By 1919 the Childs Restaurant’s lease ran out and Wilbur Veitch rented the store and basement level.  The Volunteers of America had been in the building for several years now, providing bread and coffee to impoverished New Yorkers.  The lines of desperate men, women and children gave rise to the well-known term “bread line.”

On February 24 1915 the Connecticut newspaper The Day reported “The bread line wends it way slowly into the zone of bread and coffee every evening from 5 to 7 o’clock.  Six hundred men and 40 women are fed each night.  Occasionally small children are brought with their parents.”

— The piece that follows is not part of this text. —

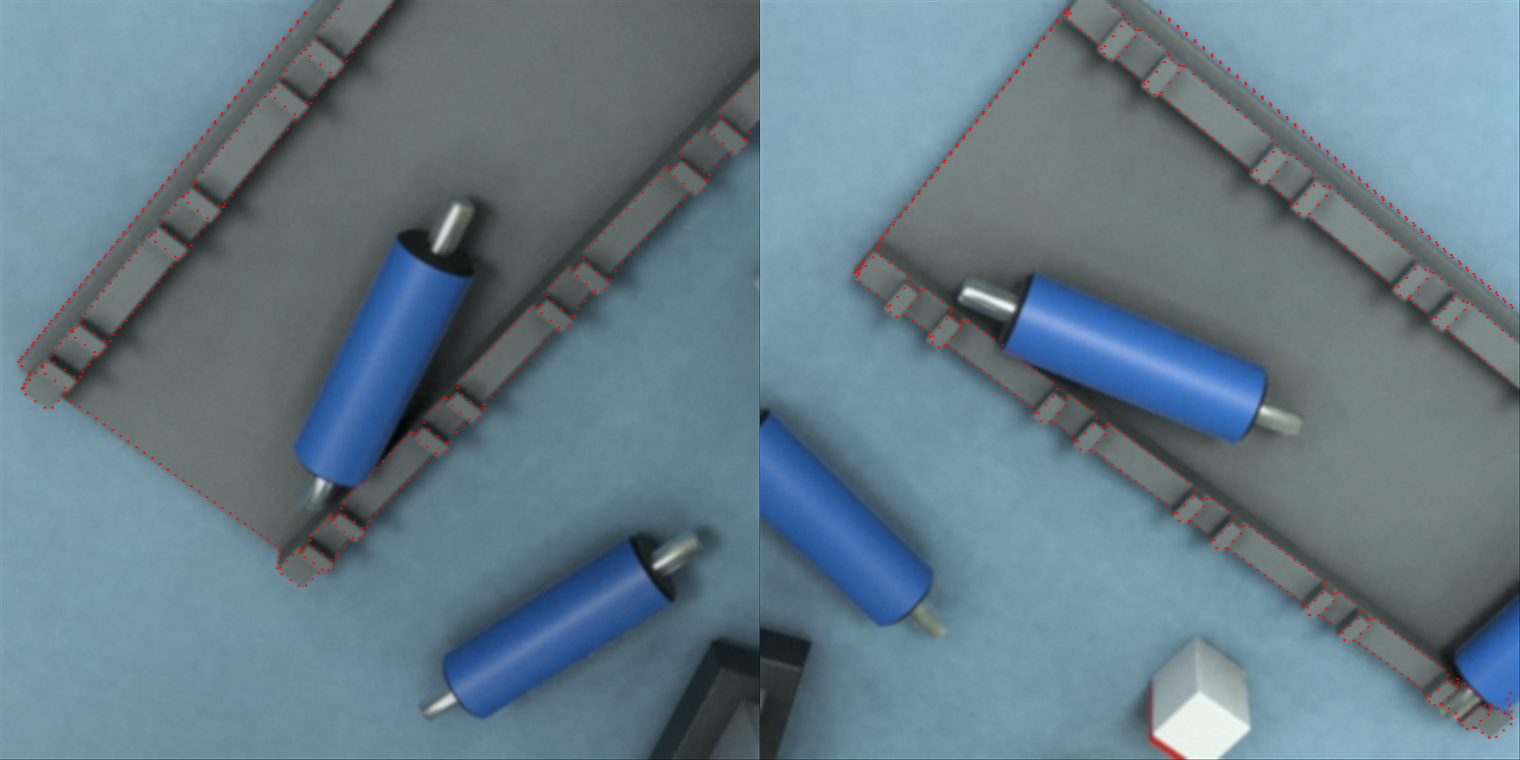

Especially heart-breaking was the 70-year old woman who had stood in line the night before.  “She said she had had nothing to eat for four days,” said The Day.  Rev. Alton M. Young, who ran the facility, gave her three cups of coffee, “all the bread she could eat and two loaves to take home.”

Sadly, the minister said the old woman’s plight was not unusual.  “Why, one day this week a refined, well dressed young woman came in here.  She said that she had come to this city from Philadelphia with $50, but her money was spent before she could find any work.  She was a milliner.  For nearly a week she had been walking around the city in search of employment.  We found a room for her and soon arranged to get her work.”

Various small manufacturers, like the Atlas Yarn Manufacturing Company which was here in the 1930s, came and went.   The building changed hands infrequently; once in 1920 when the Goroka Realty Company purchased it, and again in 1945 when William B. Cravis, manufacturer of washing machines, bought it.

Just as the Union Square neighborhood had changed a century earlier, it changed again by the end of the 20th century.   By the 1990s old loft and office buildings were being recycled as trendy restaurants and shops.   Young couples dined in the grand spaces of former banks and emporiums while factory space was renovated to luxurious apartments.

In 1990 No. 39 East 19th Street was converted to one spacious apartment per floor above street level.  Café Beulah opened in the former Childs Restaurant space.   Opened by former baritone opera singer Alexander Smalls, the restaurant quickly caught on.   Smalls called the food “Southern revival cuisine based on traditional low-country cooking” and Monte Williams of The New York Times said “The food is so highfalutin that the term ‘soul food’ isn’t even used.”

Café Beulah remained for nearly a decade, replaced in November 1999 by Caffe Adulis, a branch of the popular Eritean restaurant in New Haven, Connecticut.  The restaurant was redecorated and renamed Lumu three years later; to be replaced in 2004 by ORA, a Mediterranean-American restaurant.

Through it all most of Henri Fouchaux’s handsome neo-Renaissance design survives.   The cast iron ground floor entrance area has been replaced, but happily those carved pilasters that project three inches over the property line are intact.